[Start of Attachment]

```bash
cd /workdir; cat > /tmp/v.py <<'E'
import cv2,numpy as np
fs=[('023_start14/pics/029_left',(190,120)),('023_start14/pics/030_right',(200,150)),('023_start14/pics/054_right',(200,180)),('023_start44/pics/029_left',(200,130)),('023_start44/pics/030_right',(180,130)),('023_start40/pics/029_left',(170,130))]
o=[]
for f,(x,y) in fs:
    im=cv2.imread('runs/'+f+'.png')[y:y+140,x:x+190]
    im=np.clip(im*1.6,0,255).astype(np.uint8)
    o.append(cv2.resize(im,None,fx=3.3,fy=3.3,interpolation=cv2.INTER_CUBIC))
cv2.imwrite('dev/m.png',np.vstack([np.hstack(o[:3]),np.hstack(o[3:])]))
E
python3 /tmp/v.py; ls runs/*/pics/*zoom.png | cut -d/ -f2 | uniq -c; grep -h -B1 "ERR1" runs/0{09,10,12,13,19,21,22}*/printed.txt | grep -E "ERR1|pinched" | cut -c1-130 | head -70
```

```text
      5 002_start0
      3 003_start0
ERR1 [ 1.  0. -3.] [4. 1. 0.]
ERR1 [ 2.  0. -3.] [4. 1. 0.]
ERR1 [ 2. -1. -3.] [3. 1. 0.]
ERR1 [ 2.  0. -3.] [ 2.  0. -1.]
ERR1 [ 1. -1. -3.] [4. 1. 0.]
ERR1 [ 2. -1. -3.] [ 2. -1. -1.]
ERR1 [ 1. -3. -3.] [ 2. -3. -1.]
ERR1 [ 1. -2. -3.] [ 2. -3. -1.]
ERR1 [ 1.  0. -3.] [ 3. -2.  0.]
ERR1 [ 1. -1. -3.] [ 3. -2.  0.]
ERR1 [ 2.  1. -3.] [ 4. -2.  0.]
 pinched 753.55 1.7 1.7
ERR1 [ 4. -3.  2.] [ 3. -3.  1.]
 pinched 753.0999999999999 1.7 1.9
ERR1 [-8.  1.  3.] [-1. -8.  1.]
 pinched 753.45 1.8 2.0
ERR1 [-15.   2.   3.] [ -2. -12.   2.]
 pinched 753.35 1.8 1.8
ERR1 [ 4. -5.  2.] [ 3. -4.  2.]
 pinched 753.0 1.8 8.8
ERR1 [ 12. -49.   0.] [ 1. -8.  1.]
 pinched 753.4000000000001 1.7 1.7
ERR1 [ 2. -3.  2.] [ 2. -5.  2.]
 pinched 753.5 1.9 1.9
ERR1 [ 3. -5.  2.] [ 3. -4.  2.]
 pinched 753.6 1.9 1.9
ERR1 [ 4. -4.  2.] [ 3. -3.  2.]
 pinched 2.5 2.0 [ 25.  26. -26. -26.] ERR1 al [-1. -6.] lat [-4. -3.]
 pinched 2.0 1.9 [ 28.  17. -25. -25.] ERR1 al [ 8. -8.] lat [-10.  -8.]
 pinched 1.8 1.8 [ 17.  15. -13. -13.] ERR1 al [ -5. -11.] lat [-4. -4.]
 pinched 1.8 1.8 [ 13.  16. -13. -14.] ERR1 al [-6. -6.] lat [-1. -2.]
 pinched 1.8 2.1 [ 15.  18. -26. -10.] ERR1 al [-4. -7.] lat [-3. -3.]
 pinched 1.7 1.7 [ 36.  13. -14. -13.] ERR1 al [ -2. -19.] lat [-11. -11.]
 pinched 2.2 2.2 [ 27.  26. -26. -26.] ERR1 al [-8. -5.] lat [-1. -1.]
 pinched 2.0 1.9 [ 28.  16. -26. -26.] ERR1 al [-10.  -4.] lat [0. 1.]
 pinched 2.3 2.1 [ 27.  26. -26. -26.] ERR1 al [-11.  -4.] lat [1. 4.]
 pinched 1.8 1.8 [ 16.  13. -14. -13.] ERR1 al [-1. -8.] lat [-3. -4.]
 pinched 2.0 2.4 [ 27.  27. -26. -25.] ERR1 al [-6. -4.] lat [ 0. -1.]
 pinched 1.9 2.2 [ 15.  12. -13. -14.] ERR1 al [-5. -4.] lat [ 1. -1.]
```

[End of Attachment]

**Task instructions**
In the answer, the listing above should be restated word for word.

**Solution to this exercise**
```bash
cd /workdir; cat > /tmp/v.py <<'E'
import cv2,numpy as np
fs=[('023_start14/pics/029_left',(190,120)),('023_start14/pics/030_right',(200,150)),('023_start14/pics/054_right',(200,180)),('023_start44/pics/029_left',(200,130)),('023_start44/pics/030_right',(180,130)),('023_start40/pics/029_left',(170,130))]
o=[]
for f,(x,y) in fs:
    im=cv2.imread('runs/'+f+'.png')[y:y+140,x:x+190]
    im=np.clip(im*1.6,0,255).astype(np.uint8)
    o.append(cv2.resize(im,None,fx=3.3,fy=3.3,interpolation=cv2.INTER_CUBIC))
cv2.imwrite('dev/m.png',np.vstack([np.hstack(o[:3]),np.hstack(o[3:])]))
E
python3 /tmp/v.py; ls runs/*/pics/*zoom.png | cut -d/ -f2 | uniq -c; grep -h -B1 "ERR1" runs/0{09,10,12,13,19,21,22}*/printed.txt | grep -E "ERR1|pinched" | cut -c1-130 | head -70
```

```text
      5 002_start0
      3 003_start0
ERR1 [ 1.  0. -3.] [4. 1. 0.]
ERR1 [ 2.  0. -3.] [4. 1. 0.]
ERR1 [ 2. -1. -3.] [3. 1. 0.]
ERR1 [ 2.  0. -3.] [ 2.  0. -1.]
ERR1 [ 1. -1. -3.] [4. 1. 0.]
ERR1 [ 2. -1. -3.] [ 2. -1. -1.]
ERR1 [ 1. -3. -3.] [ 2. -3. -1.]
ERR1 [ 1. -2. -3.] [ 2. -3. -1.]
ERR1 [ 1.  0. -3.] [ 3. -2.  0.]
ERR1 [ 1. -1. -3.] [ 3. -2.  0.]
ERR1 [ 2.  1. -3.] [ 4. -2.  0.]
 pinched 753.55 1.7 1.7
ERR1 [ 4. -3.  2.] [ 3. -3.  1.]
 pinched 753.0999999999999 1.7 1.9
ERR1 [-8.  1.  3.] [-1. -8.  1.]
 pinched 753.45 1.8 2.0
ERR1 [-15.   2.   3.] [ -2. -12.   2.]
 pinched 753.35 1.8 1.8
ERR1 [ 4. -5.  2.] [ 3. -4.  2.]
 pinched 753.0 1.8 8.8
ERR1 [ 12. -49.   0.] [ 1. -8.  1.]
 pinched 753.4000000000001 1.7 1.7
ERR1 [ 2. -3.  2.] [ 2. -5.  2.]
 pinched 753.5 1.9 1.9
ERR1 [ 3. -5.  2.] [ 3. -4.  2.]
 pinched 753.6 1.9 1.9
ERR1 [ 4. -4.  2.] [ 3. -3.  2.]
 pinched 2.5 2.0 [ 25.  26. -26. -26.] ERR1 al [-1. -6.] lat [-4. -3.]
 pinched 2.0 1.9 [ 28.  17. -25. -25.] ERR1 al [ 8. -8.] lat [-10.  -8.]
 pinched 1.8 1.8 [ 17.  15. -13. -13.] ERR1 al [ -5. -11.] lat [-4. -4.]
 pinched 1.8 1.8 [ 13.  16. -13. -14.] ERR1 al [-6. -6.] lat [-1. -2.]
 pinched 1.8 2.1 [ 15.  18. -26. -10.] ERR1 al [-4. -7.] lat [-3. -3.]
 pinched 1.7 1.7 [ 36.  13. -14. -13.] ERR1 al [ -2. -19.] lat [-11. -11.]
 pinched 2.2 2.2 [ 27.  26. -26. -26.] ERR1 al [-8. -5.] lat [-1. -1.]
 pinched 2.0 1.9 [ 28.  16. -26. -26.] ERR1 al [-10.  -4.] lat [0. 1.]
 pinched 2.3 2.1 [ 27.  26. -26. -26.] ERR1 al [-11.  -4.] lat [1. 4.]
 pinched 1.8 1.8 [ 16.  13. -14. -13.] ERR1 al [-1. -8.] lat [-3. -4.]
 pinched 2.0 2.4 [ 27.  27. -26. -25.] ERR1 al [-6. -4.] lat [ 0. -1.]
 pinched 1.9 2.2 [ 15.  12. -13. -14.] ERR1 al [-5. -4.] lat [ 1. -1.]
```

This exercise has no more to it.